Порой добрая Габриэлла, монахиня, приносила ему кусок лукового пирога с кухни. Жизнь становилась не такой невыносимой. Старик Арнет учил его латыни. Высокие своды монастыря Сен-Круот спасали от одиночества. Он видел в витражных стеклах улыбку ангелов. Кажется, это была Игрейн. Это точно была она!
Но «добрые люди» лишили его и этой малости.
Ужасный вид больных, их зловонные язвы пробуждали в здоровом населении страх и ненависть. Прокаженных обвиняли в сговоре с ведьмами. Подозревали в том, что они хотят свергнуть короля. Считали, что они отравляют городские колодцы и похищают младенцев.
В 1525 году страхи достигли своего пика, и, сумев обзавестись необходимыми доказательствами, толпа стала свирепствовать.

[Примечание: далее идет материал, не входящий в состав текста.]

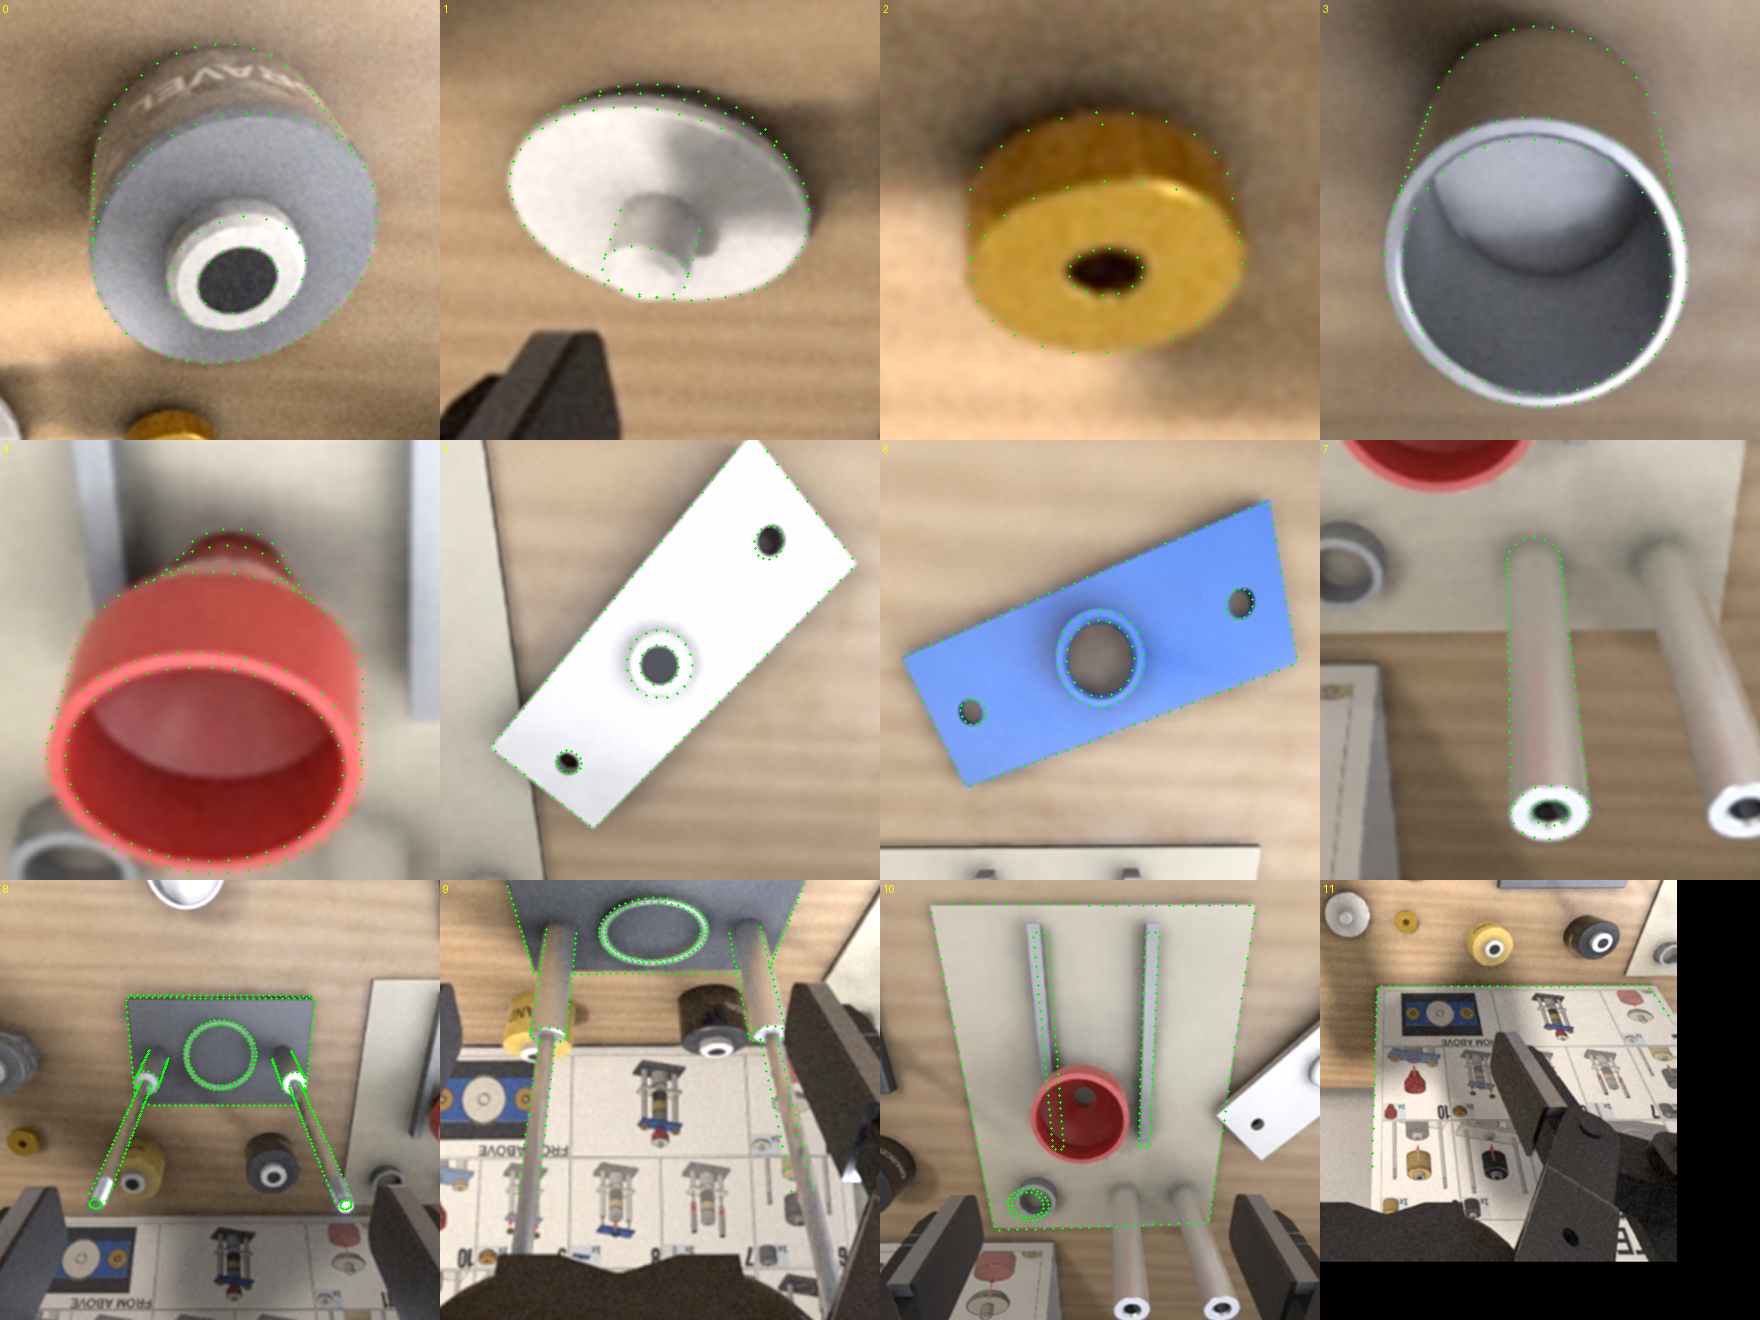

В качестве примера одного из неукоснительных доказательств приведу следующее письмо:
«Мы своими глазами видели отравленную ладанку в одном из местечек нашего вассальства. Одна прокаженная бросила на землю котомку, которую тотчас же отнесли в суд. В ней нашли голову ящерицы, лапы жабы и что-то вроде женских волос, вымазанных черной вонючей жидкостью. Страшно было разглядывать и нюхать это. Когда сверток бросили в пламя, он не загорелся: ясное доказательство того, что это был сильный яд и что демоны имели к этому отношение».
Далее, некий Жером де Партенэ написал королю, что один «важный прокаженный», схваченный в своем поместье, признался, что какой-то богатый еврей дал ему денег и некоторые снадобья. Они состояли из человеческой крови и мочи с примесью тела Христова. Эту смесь сушили и измельчали в порошок, зашивали в ладанки с тяжестью и бросали в источники и колодцы, а потом люди болели и умирали».
Разумеется, когда вести дошли до короля, был издан новый закон, и в некоторых провинциях прокаженных массово подвергали сожжению, даже не рассматривая возможности поместить их в лепрозорий. Люди учиняли самосуд. Страх и помешательство стали всеобщими. Подобной участи не миновал и лепрозорий Сен-Круот. Моргану чудом удалось спастись. Вновь потеряв семью, он отправился куда глаза глядят.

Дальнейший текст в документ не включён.